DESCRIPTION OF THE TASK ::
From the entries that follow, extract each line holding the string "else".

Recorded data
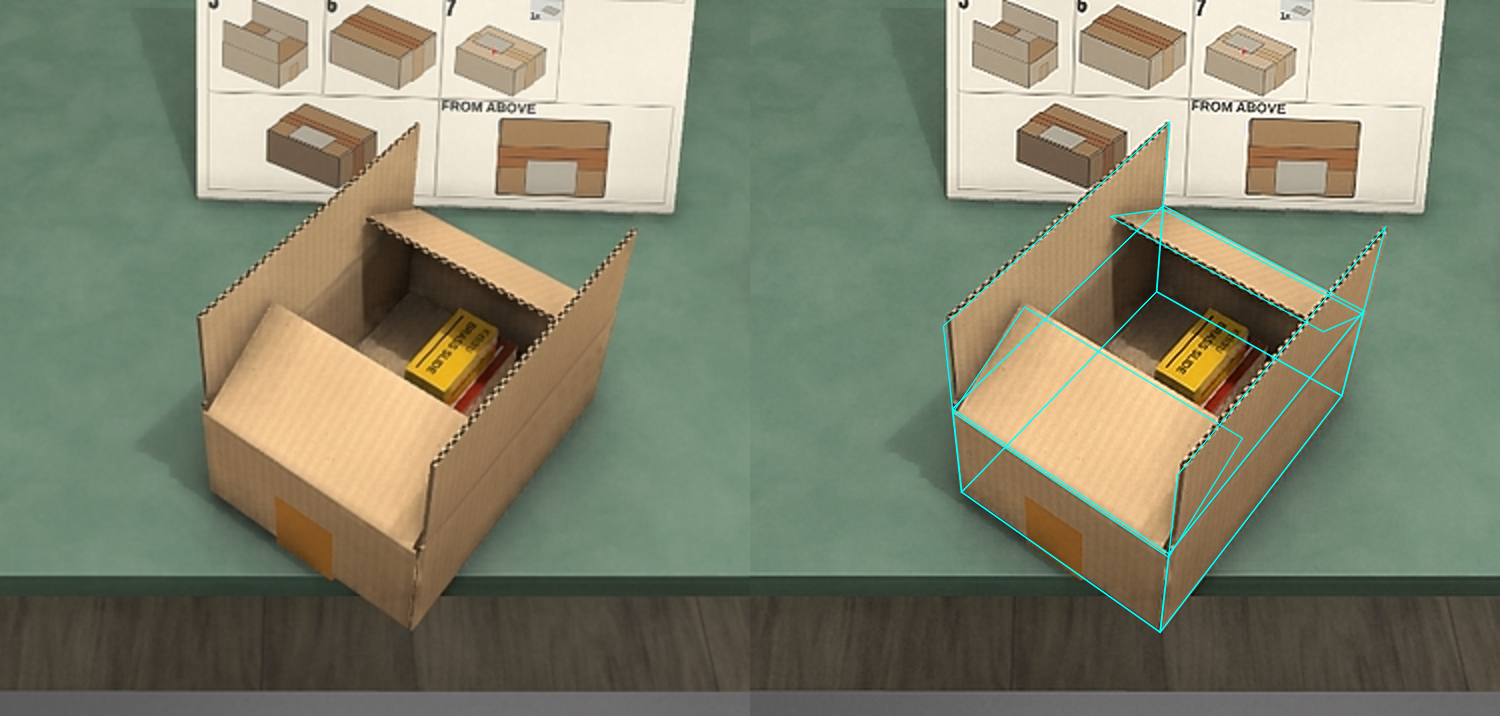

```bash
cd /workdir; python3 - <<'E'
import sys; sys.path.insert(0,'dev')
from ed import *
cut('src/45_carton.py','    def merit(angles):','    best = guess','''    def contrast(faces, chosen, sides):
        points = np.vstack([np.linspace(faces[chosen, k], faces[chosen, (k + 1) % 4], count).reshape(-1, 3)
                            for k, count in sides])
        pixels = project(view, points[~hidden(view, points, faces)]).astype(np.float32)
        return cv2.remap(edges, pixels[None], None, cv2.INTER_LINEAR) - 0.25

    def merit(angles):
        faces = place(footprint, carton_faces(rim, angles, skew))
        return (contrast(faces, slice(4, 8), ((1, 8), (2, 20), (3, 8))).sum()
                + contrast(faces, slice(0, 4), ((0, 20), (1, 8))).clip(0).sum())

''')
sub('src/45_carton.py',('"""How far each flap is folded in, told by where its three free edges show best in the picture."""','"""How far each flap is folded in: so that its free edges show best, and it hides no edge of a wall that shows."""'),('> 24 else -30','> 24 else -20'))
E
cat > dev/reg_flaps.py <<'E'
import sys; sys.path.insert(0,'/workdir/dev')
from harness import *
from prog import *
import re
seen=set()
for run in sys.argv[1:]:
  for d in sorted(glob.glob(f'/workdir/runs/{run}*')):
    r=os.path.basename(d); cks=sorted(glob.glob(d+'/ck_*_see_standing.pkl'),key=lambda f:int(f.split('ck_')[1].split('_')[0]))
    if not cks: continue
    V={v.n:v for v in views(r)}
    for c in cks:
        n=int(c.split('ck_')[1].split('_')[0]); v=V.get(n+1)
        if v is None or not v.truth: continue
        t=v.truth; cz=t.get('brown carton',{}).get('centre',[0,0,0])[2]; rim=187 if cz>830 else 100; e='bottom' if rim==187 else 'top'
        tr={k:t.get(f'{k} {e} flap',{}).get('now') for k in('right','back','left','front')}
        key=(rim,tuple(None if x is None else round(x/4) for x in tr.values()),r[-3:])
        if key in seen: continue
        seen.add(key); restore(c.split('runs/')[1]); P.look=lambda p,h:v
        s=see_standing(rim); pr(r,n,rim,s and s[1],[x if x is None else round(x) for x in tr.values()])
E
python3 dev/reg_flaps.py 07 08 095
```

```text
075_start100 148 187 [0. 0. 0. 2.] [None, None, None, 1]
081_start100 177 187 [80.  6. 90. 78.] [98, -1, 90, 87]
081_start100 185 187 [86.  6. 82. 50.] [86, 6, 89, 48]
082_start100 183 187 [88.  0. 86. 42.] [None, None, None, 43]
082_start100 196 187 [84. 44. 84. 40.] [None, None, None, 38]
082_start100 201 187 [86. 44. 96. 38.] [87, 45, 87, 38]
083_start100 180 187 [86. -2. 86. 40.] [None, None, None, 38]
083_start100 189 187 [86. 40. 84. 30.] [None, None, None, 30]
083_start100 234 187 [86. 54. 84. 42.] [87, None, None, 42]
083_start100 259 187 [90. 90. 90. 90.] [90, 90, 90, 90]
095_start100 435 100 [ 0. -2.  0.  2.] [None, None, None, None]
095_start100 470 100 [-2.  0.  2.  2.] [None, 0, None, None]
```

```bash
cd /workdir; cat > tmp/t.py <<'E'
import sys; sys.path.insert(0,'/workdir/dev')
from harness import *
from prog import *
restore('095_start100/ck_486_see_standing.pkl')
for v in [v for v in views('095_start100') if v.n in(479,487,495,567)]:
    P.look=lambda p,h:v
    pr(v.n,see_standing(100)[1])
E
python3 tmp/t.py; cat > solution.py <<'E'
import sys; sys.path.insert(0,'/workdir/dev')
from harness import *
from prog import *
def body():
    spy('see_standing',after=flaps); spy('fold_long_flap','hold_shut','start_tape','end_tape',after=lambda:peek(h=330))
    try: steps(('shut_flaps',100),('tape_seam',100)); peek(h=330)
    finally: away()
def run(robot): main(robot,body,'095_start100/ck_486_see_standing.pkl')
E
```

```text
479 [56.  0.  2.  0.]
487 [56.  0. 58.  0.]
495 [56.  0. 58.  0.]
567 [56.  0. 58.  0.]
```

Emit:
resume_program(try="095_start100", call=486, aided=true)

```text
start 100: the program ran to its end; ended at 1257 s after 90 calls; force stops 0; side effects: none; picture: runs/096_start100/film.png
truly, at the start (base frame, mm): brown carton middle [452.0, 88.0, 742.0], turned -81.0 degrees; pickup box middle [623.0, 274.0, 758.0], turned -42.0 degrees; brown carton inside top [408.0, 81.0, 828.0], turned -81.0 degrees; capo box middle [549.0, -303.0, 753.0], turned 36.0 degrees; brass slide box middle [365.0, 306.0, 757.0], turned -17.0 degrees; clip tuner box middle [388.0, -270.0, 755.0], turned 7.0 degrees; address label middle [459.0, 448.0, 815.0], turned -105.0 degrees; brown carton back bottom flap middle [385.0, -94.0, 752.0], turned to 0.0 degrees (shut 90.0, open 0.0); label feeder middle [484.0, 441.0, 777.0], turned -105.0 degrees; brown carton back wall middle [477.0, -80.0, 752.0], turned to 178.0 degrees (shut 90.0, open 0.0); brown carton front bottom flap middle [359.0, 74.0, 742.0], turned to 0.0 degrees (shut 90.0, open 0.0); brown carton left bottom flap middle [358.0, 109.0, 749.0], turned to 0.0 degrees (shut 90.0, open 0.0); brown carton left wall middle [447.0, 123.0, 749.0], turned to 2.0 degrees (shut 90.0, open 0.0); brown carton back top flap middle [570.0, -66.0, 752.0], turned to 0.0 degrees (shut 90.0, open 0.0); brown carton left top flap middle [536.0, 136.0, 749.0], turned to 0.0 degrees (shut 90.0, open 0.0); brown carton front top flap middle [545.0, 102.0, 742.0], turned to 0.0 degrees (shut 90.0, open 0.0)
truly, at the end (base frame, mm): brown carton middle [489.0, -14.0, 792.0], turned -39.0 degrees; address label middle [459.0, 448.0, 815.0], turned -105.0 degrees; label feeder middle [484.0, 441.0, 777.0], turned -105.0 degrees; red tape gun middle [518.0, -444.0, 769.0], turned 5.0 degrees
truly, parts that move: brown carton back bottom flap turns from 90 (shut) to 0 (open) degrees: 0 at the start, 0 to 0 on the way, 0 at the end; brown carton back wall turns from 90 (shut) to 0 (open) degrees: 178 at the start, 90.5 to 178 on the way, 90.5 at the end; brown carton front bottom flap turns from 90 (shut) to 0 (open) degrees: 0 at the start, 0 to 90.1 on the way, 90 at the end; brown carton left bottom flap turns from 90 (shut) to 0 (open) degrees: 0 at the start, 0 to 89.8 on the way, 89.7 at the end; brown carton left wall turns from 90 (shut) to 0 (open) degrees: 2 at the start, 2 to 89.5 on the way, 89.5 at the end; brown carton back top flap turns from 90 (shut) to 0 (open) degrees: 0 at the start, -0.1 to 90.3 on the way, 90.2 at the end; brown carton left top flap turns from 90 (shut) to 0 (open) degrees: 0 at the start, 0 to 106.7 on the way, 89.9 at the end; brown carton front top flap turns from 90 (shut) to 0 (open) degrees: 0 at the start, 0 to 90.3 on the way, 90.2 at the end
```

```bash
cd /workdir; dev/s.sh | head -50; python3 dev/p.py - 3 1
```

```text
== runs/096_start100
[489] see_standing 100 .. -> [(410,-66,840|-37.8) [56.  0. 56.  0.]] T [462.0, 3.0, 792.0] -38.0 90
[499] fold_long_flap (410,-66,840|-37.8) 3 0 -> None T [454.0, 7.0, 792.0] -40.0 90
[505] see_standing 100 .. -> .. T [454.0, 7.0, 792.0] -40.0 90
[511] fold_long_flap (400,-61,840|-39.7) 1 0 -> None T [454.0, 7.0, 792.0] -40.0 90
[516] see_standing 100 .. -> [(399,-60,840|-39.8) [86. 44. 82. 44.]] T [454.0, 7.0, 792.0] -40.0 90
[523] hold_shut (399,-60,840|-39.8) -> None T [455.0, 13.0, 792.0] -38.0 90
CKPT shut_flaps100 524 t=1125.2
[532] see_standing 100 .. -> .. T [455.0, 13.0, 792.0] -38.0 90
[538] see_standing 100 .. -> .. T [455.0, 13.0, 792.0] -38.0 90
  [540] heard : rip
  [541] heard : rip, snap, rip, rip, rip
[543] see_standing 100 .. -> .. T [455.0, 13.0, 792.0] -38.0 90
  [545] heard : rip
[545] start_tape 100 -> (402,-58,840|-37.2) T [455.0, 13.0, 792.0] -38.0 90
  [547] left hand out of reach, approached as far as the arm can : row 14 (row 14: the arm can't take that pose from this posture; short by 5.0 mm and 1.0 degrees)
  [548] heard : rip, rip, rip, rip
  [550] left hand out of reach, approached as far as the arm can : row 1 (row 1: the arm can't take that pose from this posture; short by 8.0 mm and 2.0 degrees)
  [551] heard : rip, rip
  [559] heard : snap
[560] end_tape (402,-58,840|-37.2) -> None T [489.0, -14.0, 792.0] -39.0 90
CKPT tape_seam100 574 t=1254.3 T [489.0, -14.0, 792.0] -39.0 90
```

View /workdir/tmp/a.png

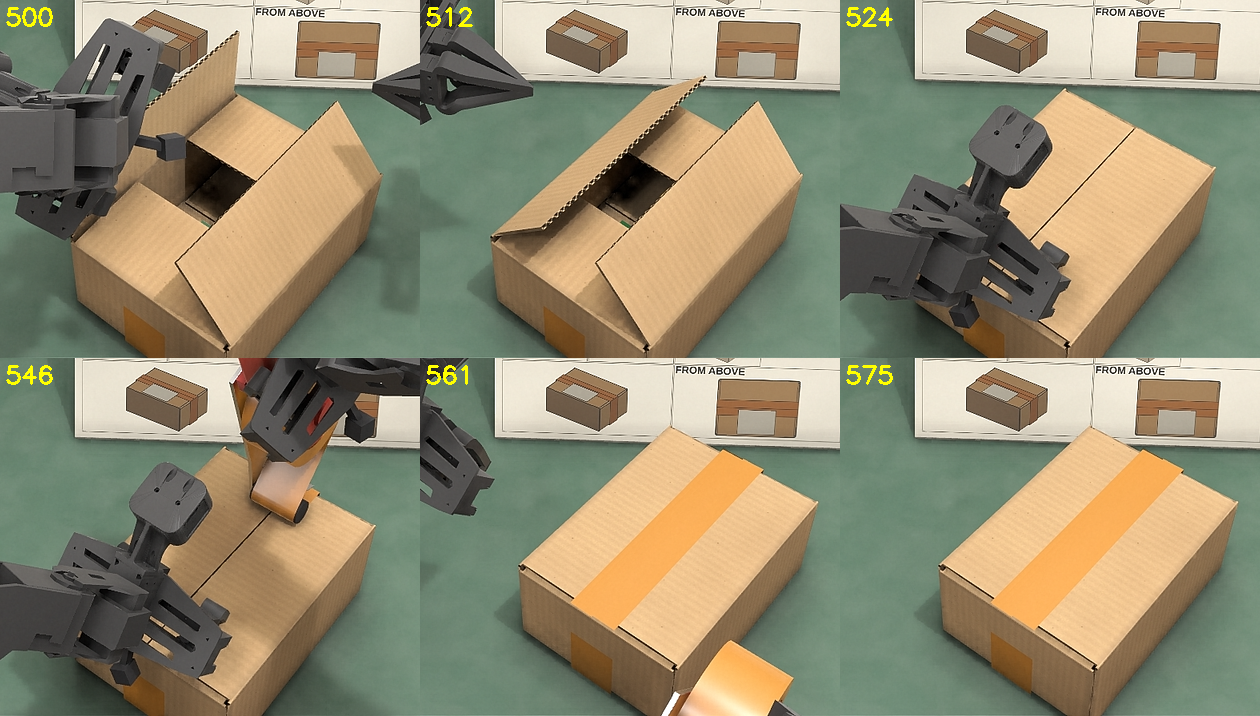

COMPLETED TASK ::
sub('src/45_carton.py',('"""How far each flap is folded in, told by where its three free edges show best in the picture."""','"""How far each flap is folded in: so that its free edges show best, and it hides no edge of a wall that shows."""'),('> 24 else -30','> 24 else -20'))
        t=v.truth; cz=t.get('brown carton',{}).get('centre',[0,0,0])[2]; rim=187 if cz>830 else 100; e='bottom' if rim==187 else 'top'
        key=(rim,tuple(None if x is None else round(x/4) for x in tr.values()),r[-3:])
        s=see_standing(rim); pr(r,n,rim,s and s[1],[x if x is None else round(x) for x in tr.values()])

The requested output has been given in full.